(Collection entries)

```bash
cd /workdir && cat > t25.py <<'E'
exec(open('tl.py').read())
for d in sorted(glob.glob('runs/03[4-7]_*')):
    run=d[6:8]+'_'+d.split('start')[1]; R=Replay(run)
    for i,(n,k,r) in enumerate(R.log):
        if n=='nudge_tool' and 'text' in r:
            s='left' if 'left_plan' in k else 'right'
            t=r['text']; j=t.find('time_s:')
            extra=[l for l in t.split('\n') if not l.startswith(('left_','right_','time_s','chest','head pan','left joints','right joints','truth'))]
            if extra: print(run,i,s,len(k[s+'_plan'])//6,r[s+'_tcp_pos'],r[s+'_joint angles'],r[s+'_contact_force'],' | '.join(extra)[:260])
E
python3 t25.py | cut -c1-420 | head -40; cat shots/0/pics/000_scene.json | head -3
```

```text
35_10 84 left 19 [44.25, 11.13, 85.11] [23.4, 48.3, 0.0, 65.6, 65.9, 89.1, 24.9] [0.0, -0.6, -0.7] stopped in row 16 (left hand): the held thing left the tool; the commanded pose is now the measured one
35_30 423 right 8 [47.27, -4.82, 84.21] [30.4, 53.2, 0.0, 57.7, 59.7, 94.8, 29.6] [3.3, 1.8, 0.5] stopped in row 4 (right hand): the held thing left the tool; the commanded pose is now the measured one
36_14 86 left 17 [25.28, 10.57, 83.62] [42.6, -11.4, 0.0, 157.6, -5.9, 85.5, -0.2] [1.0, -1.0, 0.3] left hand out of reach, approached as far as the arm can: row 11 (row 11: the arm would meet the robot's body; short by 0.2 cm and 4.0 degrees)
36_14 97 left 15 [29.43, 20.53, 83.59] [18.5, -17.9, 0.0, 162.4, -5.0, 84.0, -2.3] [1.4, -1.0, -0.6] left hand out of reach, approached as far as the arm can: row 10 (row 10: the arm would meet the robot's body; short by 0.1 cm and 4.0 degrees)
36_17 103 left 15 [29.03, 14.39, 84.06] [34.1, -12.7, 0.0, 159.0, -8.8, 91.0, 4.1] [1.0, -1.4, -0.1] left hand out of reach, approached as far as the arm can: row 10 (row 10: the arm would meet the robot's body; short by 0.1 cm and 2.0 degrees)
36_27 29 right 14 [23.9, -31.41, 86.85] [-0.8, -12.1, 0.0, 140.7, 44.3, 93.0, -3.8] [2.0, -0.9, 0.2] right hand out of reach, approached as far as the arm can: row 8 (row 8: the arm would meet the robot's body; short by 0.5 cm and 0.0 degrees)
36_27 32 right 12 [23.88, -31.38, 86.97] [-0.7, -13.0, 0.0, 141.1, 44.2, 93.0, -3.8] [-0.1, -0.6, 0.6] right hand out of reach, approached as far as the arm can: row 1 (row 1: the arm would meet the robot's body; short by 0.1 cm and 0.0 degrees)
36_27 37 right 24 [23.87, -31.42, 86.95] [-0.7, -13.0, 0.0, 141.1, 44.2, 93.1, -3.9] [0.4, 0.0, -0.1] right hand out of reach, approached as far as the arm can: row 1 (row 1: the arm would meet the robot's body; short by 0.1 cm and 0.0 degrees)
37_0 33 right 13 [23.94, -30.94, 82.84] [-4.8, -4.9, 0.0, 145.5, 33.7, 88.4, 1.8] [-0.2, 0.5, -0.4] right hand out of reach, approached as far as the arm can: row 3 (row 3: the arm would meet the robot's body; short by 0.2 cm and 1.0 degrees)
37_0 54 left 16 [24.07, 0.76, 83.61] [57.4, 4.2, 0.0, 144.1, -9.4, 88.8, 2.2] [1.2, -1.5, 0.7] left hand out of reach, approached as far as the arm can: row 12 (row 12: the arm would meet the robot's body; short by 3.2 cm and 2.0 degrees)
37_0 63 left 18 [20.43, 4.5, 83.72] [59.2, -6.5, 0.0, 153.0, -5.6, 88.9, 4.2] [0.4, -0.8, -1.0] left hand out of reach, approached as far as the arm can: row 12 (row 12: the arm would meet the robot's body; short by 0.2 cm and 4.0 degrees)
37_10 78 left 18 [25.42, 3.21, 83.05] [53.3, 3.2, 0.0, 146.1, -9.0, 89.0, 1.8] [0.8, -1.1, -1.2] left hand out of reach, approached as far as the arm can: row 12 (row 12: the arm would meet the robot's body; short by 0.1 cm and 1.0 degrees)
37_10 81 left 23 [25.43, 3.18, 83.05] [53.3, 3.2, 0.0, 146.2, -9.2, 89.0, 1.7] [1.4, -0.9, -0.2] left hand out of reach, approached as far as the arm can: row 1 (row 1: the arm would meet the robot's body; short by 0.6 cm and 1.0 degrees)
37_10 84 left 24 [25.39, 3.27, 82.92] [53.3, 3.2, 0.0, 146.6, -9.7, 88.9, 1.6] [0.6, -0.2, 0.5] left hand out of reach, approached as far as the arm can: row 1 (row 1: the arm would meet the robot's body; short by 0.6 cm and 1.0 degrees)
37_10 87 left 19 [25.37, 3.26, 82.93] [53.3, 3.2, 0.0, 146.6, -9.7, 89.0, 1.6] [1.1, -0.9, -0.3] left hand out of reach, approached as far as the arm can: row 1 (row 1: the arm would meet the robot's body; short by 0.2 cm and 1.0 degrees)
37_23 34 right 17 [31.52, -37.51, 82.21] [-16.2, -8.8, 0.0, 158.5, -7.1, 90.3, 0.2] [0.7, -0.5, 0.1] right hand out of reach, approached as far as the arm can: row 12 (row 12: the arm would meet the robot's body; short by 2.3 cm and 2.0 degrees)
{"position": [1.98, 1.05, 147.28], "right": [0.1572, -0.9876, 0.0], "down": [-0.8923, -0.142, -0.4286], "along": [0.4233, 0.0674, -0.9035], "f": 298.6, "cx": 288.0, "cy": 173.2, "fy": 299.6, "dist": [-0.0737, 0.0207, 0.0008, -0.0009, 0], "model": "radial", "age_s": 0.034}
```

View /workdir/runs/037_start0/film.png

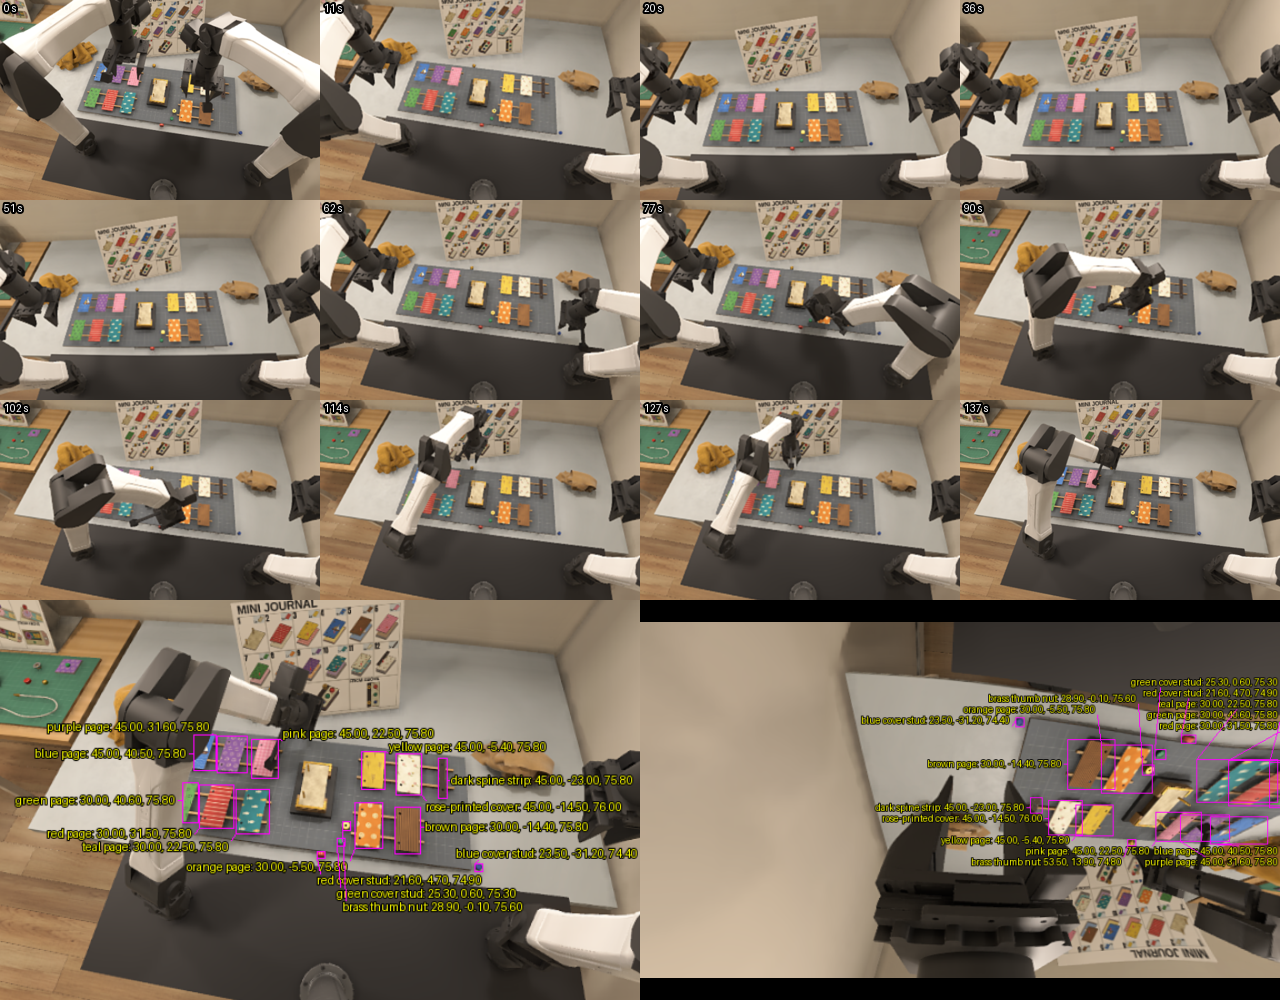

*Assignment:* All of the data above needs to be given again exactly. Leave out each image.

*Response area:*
```bash
cd /workdir && cat > t25.py <<'E'
exec(open('tl.py').read())
for d in sorted(glob.glob('runs/03[4-7]_*')):
    run=d[6:8]+'_'+d.split('start')[1]; R=Replay(run)
    for i,(n,k,r) in enumerate(R.log):
        if n=='nudge_tool' and 'text' in r:
            s='left' if 'left_plan' in k else 'right'
            t=r['text']; j=t.find('time_s:')
            extra=[l for l in t.split('\n') if not l.startswith(('left_','right_','time_s','chest','head pan','left joints','right joints','truth'))]
            if extra: print(run,i,s,len(k[s+'_plan'])//6,r[s+'_tcp_pos'],r[s+'_joint angles'],r[s+'_contact_force'],' | '.join(extra)[:260])
E
python3 t25.py | cut -c1-420 | head -40; cat shots/0/pics/000_scene.json | head -3
```

```text
35_10 84 left 19 [44.25, 11.13, 85.11] [23.4, 48.3, 0.0, 65.6, 65.9, 89.1, 24.9] [0.0, -0.6, -0.7] stopped in row 16 (left hand): the held thing left the tool; the commanded pose is now the measured one
35_30 423 right 8 [47.27, -4.82, 84.21] [30.4, 53.2, 0.0, 57.7, 59.7, 94.8, 29.6] [3.3, 1.8, 0.5] stopped in row 4 (right hand): the held thing left the tool; the commanded pose is now the measured one
36_14 86 left 17 [25.28, 10.57, 83.62] [42.6, -11.4, 0.0, 157.6, -5.9, 85.5, -0.2] [1.0, -1.0, 0.3] left hand out of reach, approached as far as the arm can: row 11 (row 11: the arm would meet the robot's body; short by 0.2 cm and 4.0 degrees)
36_14 97 left 15 [29.43, 20.53, 83.59] [18.5, -17.9, 0.0, 162.4, -5.0, 84.0, -2.3] [1.4, -1.0, -0.6] left hand out of reach, approached as far as the arm can: row 10 (row 10: the arm would meet the robot's body; short by 0.1 cm and 4.0 degrees)
36_17 103 left 15 [29.03, 14.39, 84.06] [34.1, -12.7, 0.0, 159.0, -8.8, 91.0, 4.1] [1.0, -1.4, -0.1] left hand out of reach, approached as far as the arm can: row 10 (row 10: the arm would meet the robot's body; short by 0.1 cm and 2.0 degrees)
36_27 29 right 14 [23.9, -31.41, 86.85] [-0.8, -12.1, 0.0, 140.7, 44.3, 93.0, -3.8] [2.0, -0.9, 0.2] right hand out of reach, approached as far as the arm can: row 8 (row 8: the arm would meet the robot's body; short by 0.5 cm and 0.0 degrees)
36_27 32 right 12 [23.88, -31.38, 86.97] [-0.7, -13.0, 0.0, 141.1, 44.2, 93.0, -3.8] [-0.1, -0.6, 0.6] right hand out of reach, approached as far as the arm can: row 1 (row 1: the arm would meet the robot's body; short by 0.1 cm and 0.0 degrees)
36_27 37 right 24 [23.87, -31.42, 86.95] [-0.7, -13.0, 0.0, 141.1, 44.2, 93.1, -3.9] [0.4, 0.0, -0.1] right hand out of reach, approached as far as the arm can: row 1 (row 1: the arm would meet the robot's body; short by 0.1 cm and 0.0 degrees)
37_0 33 right 13 [23.94, -30.94, 82.84] [-4.8, -4.9, 0.0, 145.5, 33.7, 88.4, 1.8] [-0.2, 0.5, -0.4] right hand out of reach, approached as far as the arm can: row 3 (row 3: the arm would meet the robot's body; short by 0.2 cm and 1.0 degrees)
37_0 54 left 16 [24.07, 0.76, 83.61] [57.4, 4.2, 0.0, 144.1, -9.4, 88.8, 2.2] [1.2, -1.5, 0.7] left hand out of reach, approached as far as the arm can: row 12 (row 12: the arm would meet the robot's body; short by 3.2 cm and 2.0 degrees)
37_0 63 left 18 [20.43, 4.5, 83.72] [59.2, -6.5, 0.0, 153.0, -5.6, 88.9, 4.2] [0.4, -0.8, -1.0] left hand out of reach, approached as far as the arm can: row 12 (row 12: the arm would meet the robot's body; short by 0.2 cm and 4.0 degrees)
37_10 78 left 18 [25.42, 3.21, 83.05] [53.3, 3.2, 0.0, 146.1, -9.0, 89.0, 1.8] [0.8, -1.1, -1.2] left hand out of reach, approached as far as the arm can: row 12 (row 12: the arm would meet the robot's body; short by 0.1 cm and 1.0 degrees)
37_10 81 left 23 [25.43, 3.18, 83.05] [53.3, 3.2, 0.0, 146.2, -9.2, 89.0, 1.7] [1.4, -0.9, -0.2] left hand out of reach, approached as far as the arm can: row 1 (row 1: the arm would meet the robot's body; short by 0.6 cm and 1.0 degrees)
37_10 84 left 24 [25.39, 3.27, 82.92] [53.3, 3.2, 0.0, 146.6, -9.7, 88.9, 1.6] [0.6, -0.2, 0.5] left hand out of reach, approached as far as the arm can: row 1 (row 1: the arm would meet the robot's body; short by 0.6 cm and 1.0 degrees)
37_10 87 left 19 [25.37, 3.26, 82.93] [53.3, 3.2, 0.0, 146.6, -9.7, 89.0, 1.6] [1.1, -0.9, -0.3] left hand out of reach, approached as far as the arm can: row 1 (row 1: the arm would meet the robot's body; short by 0.2 cm and 1.0 degrees)
37_23 34 right 17 [31.52, -37.51, 82.21] [-16.2, -8.8, 0.0, 158.5, -7.1, 90.3, 0.2] [0.7, -0.5, 0.1] right hand out of reach, approached as far as the arm can: row 12 (row 12: the arm would meet the robot's body; short by 2.3 cm and 2.0 degrees)
{"position": [1.98, 1.05, 147.28], "right": [0.1572, -0.9876, 0.0], "down": [-0.8923, -0.142, -0.4286], "along": [0.4233, 0.0674, -0.9035], "f": 298.6, "cx": 288.0, "cy": 173.2, "fy": 299.6, "dist": [-0.0737, 0.0207, 0.0008, -0.0009, 0], "model": "radial", "age_s": 0.034}
```

View /workdir/runs/037_start0/film.png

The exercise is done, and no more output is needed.